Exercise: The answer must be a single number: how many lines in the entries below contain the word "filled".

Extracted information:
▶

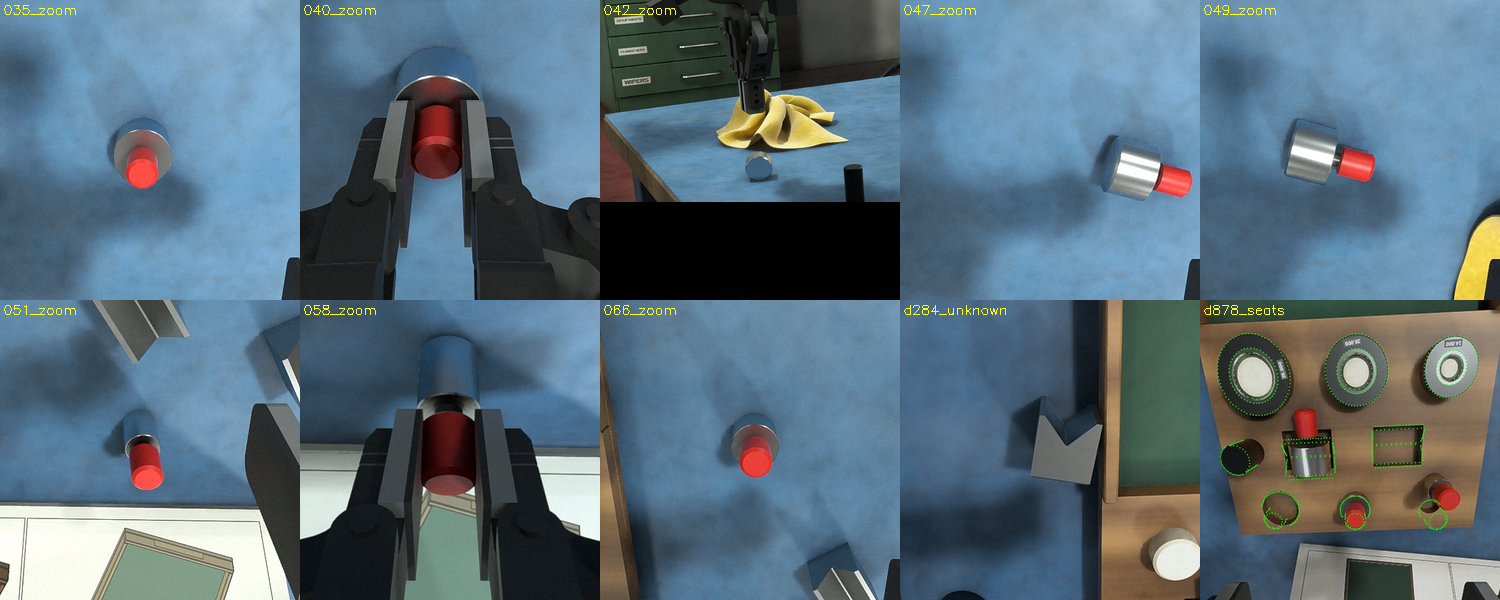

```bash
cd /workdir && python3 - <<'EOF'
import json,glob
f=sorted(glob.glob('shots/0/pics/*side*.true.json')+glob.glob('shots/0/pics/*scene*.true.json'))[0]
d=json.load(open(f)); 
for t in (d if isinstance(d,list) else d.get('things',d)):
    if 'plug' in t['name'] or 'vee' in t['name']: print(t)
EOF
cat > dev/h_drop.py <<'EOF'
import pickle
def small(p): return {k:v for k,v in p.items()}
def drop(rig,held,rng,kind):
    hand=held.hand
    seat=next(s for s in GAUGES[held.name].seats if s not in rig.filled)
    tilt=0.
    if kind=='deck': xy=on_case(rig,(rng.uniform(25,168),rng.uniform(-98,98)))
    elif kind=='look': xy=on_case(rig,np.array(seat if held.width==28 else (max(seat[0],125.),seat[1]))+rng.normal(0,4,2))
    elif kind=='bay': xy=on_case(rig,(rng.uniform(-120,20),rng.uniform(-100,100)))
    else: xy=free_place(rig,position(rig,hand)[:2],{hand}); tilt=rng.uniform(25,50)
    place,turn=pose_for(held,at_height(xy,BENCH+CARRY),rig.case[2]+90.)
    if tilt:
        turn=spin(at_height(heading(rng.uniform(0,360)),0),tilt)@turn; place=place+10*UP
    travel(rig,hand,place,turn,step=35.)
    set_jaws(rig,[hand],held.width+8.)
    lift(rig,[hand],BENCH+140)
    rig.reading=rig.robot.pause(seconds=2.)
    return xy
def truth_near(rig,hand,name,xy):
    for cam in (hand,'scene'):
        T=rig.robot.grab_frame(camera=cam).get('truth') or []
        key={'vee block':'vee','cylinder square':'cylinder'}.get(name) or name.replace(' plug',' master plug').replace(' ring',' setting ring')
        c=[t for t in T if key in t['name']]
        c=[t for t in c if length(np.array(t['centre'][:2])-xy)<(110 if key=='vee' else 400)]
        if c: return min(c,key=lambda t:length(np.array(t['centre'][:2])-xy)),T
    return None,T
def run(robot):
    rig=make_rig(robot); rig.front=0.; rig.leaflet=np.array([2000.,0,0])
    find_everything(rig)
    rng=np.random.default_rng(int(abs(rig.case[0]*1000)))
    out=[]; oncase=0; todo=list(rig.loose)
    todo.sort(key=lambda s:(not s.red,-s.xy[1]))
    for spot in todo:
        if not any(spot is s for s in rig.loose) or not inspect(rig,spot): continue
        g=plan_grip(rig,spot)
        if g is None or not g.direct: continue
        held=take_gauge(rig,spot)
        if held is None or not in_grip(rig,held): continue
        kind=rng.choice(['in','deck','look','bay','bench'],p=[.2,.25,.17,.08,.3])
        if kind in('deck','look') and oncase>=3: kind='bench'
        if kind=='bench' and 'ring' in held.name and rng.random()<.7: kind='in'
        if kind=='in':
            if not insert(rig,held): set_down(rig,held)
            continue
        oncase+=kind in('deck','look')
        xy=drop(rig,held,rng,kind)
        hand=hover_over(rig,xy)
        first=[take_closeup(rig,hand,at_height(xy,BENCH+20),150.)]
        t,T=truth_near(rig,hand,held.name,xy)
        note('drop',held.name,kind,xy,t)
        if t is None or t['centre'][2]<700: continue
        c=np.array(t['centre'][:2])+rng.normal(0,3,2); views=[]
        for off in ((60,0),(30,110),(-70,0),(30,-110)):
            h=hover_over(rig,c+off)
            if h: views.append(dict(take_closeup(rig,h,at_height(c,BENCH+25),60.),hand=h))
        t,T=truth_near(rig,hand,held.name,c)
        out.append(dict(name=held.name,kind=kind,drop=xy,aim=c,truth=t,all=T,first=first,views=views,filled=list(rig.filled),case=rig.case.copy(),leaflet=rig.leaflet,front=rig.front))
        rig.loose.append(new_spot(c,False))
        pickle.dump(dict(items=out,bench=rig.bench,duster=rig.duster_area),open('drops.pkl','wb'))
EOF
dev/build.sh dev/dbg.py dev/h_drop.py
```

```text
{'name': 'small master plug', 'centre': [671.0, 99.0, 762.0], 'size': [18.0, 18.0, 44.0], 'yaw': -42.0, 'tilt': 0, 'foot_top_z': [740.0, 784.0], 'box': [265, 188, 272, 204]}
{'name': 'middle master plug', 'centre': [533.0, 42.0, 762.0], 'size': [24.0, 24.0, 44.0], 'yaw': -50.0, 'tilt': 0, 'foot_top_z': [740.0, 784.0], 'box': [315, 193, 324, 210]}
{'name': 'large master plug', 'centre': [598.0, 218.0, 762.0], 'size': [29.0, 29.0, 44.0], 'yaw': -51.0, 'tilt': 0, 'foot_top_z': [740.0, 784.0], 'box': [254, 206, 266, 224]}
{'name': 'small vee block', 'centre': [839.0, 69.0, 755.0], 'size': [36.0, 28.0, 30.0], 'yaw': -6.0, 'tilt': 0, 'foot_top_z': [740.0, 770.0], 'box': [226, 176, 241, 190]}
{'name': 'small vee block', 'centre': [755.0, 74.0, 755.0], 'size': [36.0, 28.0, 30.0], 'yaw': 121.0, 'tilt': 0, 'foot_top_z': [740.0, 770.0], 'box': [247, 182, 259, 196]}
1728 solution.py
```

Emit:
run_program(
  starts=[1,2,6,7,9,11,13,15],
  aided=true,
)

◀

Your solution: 2